В четверг его принесут в Фосс-Лейн. Так захотела Дора Брайс, а Рут сказала, что ей все равно, и сказала тогда правду. Но теперь ей уже было не все равно, теперь ей хотелось, чтобы он был здесь, ей хотелось касаться его, сидеть возле него, пока у нее хватит сил. Он должен быть здесь.

Рэтмен, священник, приходил насчет похорон и чтобы поговорить с ней, но она убежала наверх, спряталась в маленькой комнате, и ему пришлось передать все через Джо. Почему она так боялась встретиться с ним? Он ведь хороший человек, и она верила в то, во что верил он.

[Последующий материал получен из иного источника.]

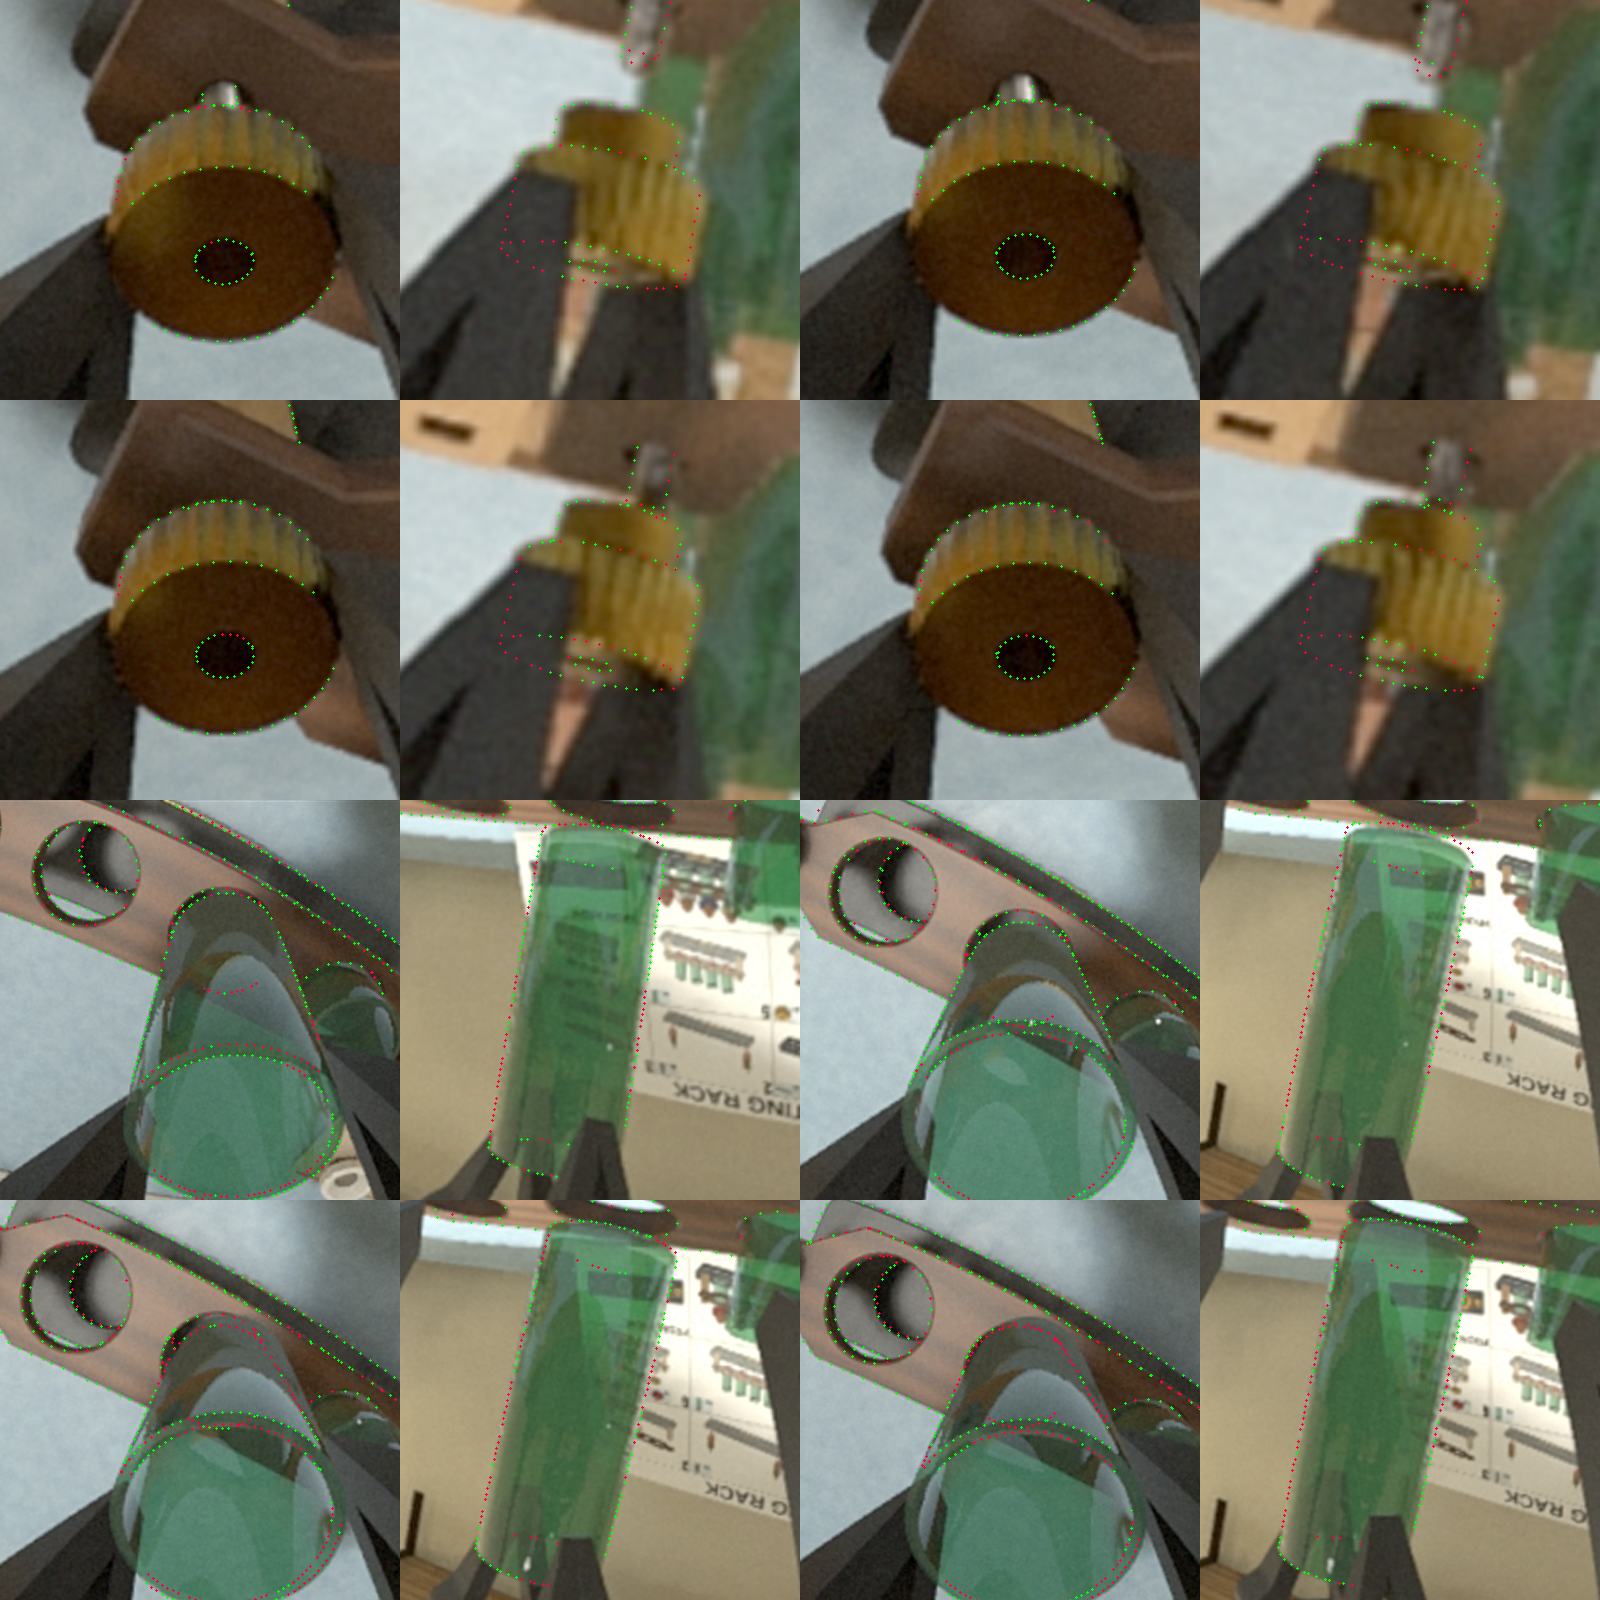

Но она не хотела, чтобы он говорил с ней о смерти Бена и о воскресении для вечной жизни, потому что все это она знала, а то, чего не знала, должна была познать сама, без чужой помощи, как сумеет.

Похороны будут в пятницу, и кто-нибудь придет за Ней.

– Не надо. Я приду сама. Так будет лучше.

У Джо был обеспокоенный вид.

– Что с тобой, Джо?

– Ты должна... Они хотят, чтобы ты вошла в дом первой. Потом соберутся вместе все остальные и следом за тобой пойдут в церковь.

Все соберутся. Она не хотела видеть никого из них. Ее отталкивало чужое горе, ведь она знала, что оно будет острым, потому что все любили Бена и каждый будет чувствовать утрату. Но ей хотелось быть единственной, кто оплакивает его, единственной, кто его лишился.

Похороны маячили где-то впереди, словно зловещий утес, на который ей предстояло взобраться, так как его нельзя обойти и нет пути назад. Она сидела, вцепившись руками в подлокотники, и молила бога, чтобы он послал ей силы вынести все это и не потерять рассудка.

Сначала она не поняла, что это за крик долетел до нее сверху. Она вся ушла в себя, не видя ни комнаты, ни сгущавшегося мрака, не чувствуя последнего тепла угасавшего очага.

Потом она вскочила. Ведь Джо был здесь. Значит, это Джо.

Он сидел на постели, закрыв лицо руками.

– Джо...

Он не пошевелился. В комнате пахло сыростью.

Рут присела на постель, коснулась его руки; но когда он наконец отнял руки от лица, она увидела, что он не плачет, как ей сначала показалось, огромные глаза на широкоскулом лице были сухи, туго натянутая кожа блестела, и все выражало страх.

– Джо... Все в порядке. Я здесь. Что случилось?

Он ответил не сразу и, казалось, не заметил ее прикосновения. Потом глубоко вздохнул несколько раз подряд и откинулся на подушки.

– Мне приснился сон. Не знаю, где я находился.

– Ты здесь.

– Это все деревья.

Она молча ждала, страшась того, что услышит.

– Я был в каком-то лесу. Там было очень красиво – солнечно и тихо, знаешь, как это бывает? Я чувствовал себя счастливым, и у каждого дерева было лицо, и все они смеялись. И я тоже смеялся.

Он снова глубоко вздохнул, по телу его пробежала дрожь. Рут приложила руку к его щеке.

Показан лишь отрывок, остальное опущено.